Nuestro rechazo a la pena de muerte aplicada por el Estado no implica un rechazo a la violencia revolucionaria entendida como “economía de la violencia” : capacidad de transmutación de estructuras histórico-sociales por medio de la cual los sujetos en proceso subordinan a su potencia de afirmación-transformación vital de vocación universalista, la pura línea fría de abolición como simple destructividad y muerte anti-universalista que caracteriza al Orden Criminal del Poder Constituido.

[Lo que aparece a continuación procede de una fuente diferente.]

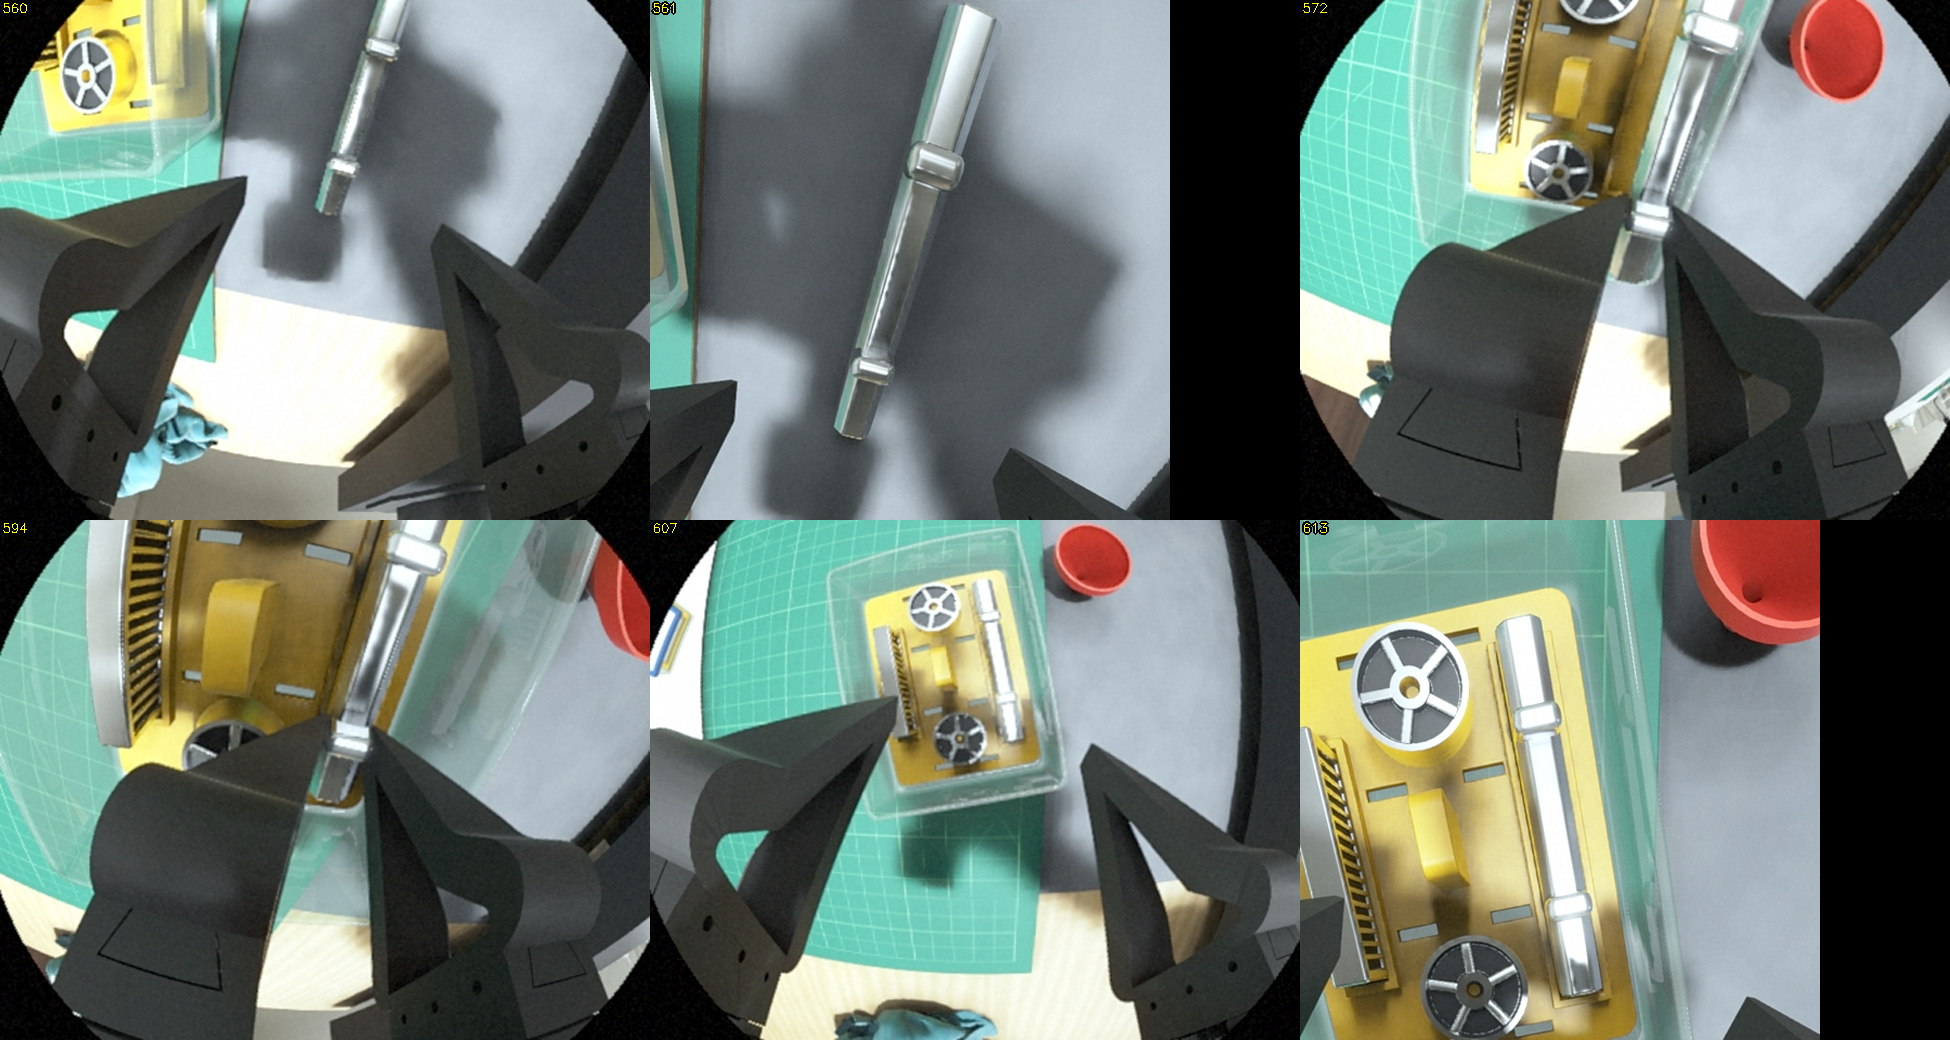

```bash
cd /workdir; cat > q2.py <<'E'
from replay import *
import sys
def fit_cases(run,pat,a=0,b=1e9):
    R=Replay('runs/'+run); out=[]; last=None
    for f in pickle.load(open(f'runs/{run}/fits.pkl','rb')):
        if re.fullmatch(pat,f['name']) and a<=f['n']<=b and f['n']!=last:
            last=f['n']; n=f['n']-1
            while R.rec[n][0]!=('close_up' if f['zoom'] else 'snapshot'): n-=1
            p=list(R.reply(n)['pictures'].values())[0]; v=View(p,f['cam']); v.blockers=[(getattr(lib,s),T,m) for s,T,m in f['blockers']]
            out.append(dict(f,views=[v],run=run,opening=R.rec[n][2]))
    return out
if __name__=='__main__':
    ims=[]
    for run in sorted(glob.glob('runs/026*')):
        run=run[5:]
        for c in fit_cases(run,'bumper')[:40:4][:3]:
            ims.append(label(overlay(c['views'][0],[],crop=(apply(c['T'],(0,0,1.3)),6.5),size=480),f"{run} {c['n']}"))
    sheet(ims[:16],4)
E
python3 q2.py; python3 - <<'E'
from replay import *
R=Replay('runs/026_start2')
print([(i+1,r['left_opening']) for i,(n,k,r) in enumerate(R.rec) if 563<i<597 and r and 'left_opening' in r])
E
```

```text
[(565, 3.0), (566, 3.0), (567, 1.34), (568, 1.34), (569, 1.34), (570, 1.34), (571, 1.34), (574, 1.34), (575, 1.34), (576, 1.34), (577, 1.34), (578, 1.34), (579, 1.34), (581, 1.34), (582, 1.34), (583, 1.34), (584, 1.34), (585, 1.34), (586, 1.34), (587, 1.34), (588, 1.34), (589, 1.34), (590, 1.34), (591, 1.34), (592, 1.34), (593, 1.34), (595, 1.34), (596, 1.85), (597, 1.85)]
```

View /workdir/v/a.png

El sujeto en proceso, eventualmente, en el ejercicio ético-político de su libertad, puede asumir la decisión o el compromiso problemático de la confrontación radical con otros, pero ello desde la más absoluta y lúcida responsabilidad crítica, en su desamparo, relativo, frente a los destacamentos armados del poder constituido, y pensando siempre en la emancipación universal por venir (Žižek), no en el propio y simple beneficio personal o grupal.
En esa posición ético-política de necesaria conflictividad asumida, estriba el gran valor simbólico de hombres de la estatura de Ernesto “Che” Guevara, Manolo Tavárez Justo, Francisco Alberto Caamaño, Amaury Germán Aristy...
Temor y temblor de la decisión ética en el horizonte de la justicia, en la radical exposición a la vulnerabilidad o letalidad del otro —a su lado Cosa freudo/lacaniana, monstruosa por atípica y no específica, mas necesaria—, pero exposición activa al conflicto sin la garantía de un Dios, sin los avales necesarios de un Partido, un Estado, una Pandilla, y sin el "regateo criminal del Mercado" (Jacques Derrida), como instancias garantes, incitadoras o licitadoras de nuestros actos.
¿Es esta perspectiva un mero “idealismo” o el necesario ámbito problemático de la decisión ético-política en sus aristas más cortantes y radicales?
No obstante, debemos estar alertas frente al riesgo del terror fundamentalista en sus diferentes e insospechadas modalidades asesinas.
Este “desamparo” relativo del auténtico acto revolucionario, como suspensión política de la ética y como asunción de una eventual violencia emancipatoria, no comporta, por necesidad, la ausencia de líneas programáticas, la ingenuidad pueril del sacrificio estéril, ni la negativa a consumar alianzas estratégicas con sectores que aspiren a la transformación de las estructuras sociales con miras a una más intensiva realización de la justicia social.
© Armando Almánzar-Botello
Santo Domingo, República Dominicana.